Vestergaard Peter, Rejnmark Lars, Mosekilde Leif
Department of Endocrinology and Metabolism C, Aarhus University Hospital, Aarhus University, Aarhus, Denmark.
Calcif Tissue Int. 2008 Jan;82(1):34-43. doi: 10.1007/s00223-007-9095-0. Epub 2008 Jan 4.
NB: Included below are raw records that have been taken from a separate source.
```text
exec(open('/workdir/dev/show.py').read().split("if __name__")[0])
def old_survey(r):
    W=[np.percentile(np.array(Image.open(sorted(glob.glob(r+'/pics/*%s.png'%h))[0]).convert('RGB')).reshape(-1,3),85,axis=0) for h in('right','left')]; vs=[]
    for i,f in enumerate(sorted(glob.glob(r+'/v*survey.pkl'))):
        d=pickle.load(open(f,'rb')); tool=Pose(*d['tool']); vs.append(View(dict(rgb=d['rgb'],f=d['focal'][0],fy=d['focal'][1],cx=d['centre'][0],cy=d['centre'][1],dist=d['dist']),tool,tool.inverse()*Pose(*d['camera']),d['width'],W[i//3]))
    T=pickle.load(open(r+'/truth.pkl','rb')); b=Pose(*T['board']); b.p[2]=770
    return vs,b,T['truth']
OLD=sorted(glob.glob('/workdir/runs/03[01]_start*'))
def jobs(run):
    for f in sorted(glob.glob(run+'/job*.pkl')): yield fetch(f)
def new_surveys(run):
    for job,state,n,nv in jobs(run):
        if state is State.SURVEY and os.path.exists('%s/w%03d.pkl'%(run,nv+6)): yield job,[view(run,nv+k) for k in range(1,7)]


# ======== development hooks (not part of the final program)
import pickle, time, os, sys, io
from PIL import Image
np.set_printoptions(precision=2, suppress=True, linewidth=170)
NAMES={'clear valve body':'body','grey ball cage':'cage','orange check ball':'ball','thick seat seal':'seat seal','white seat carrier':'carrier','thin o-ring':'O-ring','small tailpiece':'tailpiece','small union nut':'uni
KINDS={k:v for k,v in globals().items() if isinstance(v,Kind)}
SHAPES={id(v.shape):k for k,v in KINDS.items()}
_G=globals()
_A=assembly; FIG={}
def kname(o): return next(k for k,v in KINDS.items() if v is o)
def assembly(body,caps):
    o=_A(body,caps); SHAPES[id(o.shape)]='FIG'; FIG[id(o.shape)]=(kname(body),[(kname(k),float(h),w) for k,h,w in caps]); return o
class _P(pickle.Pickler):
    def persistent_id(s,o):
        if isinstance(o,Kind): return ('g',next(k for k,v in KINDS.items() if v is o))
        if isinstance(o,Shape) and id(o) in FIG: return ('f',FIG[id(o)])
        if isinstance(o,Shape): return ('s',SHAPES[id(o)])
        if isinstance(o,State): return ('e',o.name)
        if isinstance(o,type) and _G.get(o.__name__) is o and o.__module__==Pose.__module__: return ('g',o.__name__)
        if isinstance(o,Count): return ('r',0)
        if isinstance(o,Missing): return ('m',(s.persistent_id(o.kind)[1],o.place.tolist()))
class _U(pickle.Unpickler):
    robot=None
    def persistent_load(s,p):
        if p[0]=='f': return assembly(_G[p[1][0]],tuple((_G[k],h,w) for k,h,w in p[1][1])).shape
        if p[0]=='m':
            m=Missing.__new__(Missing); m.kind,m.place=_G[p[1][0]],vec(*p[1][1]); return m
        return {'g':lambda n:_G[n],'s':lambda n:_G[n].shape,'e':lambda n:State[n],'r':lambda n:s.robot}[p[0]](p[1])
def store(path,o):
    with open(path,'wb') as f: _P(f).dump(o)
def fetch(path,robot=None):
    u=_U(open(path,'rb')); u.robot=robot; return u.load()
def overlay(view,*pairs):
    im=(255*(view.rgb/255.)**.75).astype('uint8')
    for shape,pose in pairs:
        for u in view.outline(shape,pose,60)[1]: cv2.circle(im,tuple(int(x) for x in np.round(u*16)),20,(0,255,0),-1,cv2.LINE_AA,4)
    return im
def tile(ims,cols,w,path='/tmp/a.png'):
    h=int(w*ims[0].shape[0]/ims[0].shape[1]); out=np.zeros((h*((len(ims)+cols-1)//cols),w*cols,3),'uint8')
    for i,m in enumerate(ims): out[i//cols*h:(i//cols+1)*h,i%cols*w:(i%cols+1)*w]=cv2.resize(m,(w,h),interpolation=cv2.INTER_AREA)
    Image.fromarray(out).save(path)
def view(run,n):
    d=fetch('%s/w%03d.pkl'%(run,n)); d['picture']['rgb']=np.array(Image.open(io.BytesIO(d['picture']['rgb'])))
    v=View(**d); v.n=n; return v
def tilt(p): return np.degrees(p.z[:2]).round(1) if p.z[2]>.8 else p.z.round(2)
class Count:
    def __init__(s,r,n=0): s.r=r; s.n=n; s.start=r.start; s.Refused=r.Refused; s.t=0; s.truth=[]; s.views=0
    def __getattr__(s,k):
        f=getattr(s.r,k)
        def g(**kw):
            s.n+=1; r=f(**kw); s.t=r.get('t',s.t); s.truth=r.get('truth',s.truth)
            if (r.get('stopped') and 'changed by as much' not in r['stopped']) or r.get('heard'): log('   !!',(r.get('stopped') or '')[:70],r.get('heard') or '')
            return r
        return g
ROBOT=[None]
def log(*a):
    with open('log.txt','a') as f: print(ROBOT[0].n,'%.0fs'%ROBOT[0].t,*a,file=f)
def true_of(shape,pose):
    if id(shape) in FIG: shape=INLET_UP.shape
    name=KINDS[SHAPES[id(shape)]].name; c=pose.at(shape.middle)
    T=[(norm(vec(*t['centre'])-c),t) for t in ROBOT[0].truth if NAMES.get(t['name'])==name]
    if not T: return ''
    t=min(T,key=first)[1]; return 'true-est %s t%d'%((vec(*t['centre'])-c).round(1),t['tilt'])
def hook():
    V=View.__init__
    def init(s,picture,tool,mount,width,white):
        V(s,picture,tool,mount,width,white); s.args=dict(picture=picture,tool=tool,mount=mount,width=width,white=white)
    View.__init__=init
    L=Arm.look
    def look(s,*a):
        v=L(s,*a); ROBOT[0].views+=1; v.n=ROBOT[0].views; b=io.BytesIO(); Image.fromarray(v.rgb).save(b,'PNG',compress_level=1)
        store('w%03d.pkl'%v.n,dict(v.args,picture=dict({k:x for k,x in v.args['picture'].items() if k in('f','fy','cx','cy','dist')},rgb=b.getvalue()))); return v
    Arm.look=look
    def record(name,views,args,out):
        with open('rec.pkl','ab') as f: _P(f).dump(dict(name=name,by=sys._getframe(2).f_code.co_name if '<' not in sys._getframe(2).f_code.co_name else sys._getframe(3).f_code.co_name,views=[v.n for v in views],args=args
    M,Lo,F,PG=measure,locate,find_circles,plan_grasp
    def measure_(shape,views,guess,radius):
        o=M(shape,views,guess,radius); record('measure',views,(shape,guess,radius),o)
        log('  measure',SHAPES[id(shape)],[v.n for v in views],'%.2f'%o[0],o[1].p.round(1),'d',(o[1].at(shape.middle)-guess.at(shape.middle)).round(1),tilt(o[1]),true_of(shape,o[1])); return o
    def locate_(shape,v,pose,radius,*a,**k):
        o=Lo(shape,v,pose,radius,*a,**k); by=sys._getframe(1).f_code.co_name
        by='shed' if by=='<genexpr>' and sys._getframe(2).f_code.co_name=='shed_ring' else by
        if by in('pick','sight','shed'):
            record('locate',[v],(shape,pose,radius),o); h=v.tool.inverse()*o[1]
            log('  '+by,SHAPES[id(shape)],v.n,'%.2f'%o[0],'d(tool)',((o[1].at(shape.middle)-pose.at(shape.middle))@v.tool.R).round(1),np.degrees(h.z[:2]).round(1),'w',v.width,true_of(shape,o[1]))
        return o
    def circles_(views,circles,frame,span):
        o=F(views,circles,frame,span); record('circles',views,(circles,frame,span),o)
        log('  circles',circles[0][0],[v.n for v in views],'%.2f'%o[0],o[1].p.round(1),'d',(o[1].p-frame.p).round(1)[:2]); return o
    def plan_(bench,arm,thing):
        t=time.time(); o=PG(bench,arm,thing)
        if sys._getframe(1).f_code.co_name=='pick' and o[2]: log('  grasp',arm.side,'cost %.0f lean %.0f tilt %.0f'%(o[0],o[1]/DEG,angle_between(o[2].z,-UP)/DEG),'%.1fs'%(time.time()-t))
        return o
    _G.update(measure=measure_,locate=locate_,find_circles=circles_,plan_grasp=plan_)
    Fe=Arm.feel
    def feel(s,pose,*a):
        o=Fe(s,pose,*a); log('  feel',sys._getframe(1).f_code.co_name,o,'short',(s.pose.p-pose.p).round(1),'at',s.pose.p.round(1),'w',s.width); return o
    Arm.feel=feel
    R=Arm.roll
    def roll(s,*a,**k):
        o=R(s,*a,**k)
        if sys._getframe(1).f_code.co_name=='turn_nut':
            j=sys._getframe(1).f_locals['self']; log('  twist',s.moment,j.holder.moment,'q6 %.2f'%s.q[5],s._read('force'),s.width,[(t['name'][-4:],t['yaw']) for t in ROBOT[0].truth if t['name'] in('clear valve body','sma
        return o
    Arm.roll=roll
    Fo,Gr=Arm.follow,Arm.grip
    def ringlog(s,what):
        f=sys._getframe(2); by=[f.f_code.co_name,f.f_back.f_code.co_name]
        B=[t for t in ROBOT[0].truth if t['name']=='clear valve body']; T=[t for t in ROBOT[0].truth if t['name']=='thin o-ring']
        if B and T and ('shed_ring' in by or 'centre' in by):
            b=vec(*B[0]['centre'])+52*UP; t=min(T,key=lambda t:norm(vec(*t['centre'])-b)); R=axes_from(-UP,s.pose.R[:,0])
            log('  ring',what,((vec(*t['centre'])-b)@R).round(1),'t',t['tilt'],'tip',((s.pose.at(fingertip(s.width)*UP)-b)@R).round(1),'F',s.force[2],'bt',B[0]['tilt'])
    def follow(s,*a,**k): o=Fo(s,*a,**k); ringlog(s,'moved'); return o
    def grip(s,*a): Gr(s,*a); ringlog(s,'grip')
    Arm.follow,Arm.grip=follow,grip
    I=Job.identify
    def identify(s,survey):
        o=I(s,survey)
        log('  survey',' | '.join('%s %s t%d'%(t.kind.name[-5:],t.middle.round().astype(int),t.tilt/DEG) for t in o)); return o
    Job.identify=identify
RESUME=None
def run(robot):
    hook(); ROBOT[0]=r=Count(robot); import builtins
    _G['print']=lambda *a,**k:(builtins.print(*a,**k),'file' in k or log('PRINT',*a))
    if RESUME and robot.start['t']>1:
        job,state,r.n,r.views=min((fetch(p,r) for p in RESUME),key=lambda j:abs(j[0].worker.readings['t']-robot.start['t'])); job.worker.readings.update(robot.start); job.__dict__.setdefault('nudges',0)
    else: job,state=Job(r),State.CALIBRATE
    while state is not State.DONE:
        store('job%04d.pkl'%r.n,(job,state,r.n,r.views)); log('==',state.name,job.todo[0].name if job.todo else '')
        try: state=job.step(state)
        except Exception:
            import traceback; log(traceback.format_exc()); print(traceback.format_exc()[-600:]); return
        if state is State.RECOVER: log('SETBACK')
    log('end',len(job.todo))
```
To study the risk of fractures associated with anxiolytics, sedatives, and hypnotics, we conducted a case-control study. Cases were all subjects with any fracture during the year 2000 (n = 124,655). For each case, three controls (n = 373,962) matched on age and gender were randomly drawn from the background population. The exposure was use of any anxiolytic, sedative, or hypnotics. Adjustments were made for a number of potential confounders. Most anxiolytics, sedatives, and hypnotics were associated with a limited increase in the risk of fractures. There was a dose-response relationship, and drugs with a half-life longer than 24 h were associated with a trend toward a higher relative risk of fractures than drugs with a shorter half-life. Both current use (last use <1 year ago) and past use (last use more than one year ago) were associated with an increased risk of fractures. We conclude that anxiolytics, sedatives, and hypnotics are associated with a limited increase in the risk of fractures. For most drugs a dose-response relationship was present, and drugs with a half-life >24 h tended to be associated with a higher risk of fractures than drugs with a shorter half-life. This points to a dose-dependent risk of, for example, falls leading to fractures. However, the increased risk of fractures with past use may suggest an effect of the condition for which the drug was prescribed rather than the drug per se (confounding by indication).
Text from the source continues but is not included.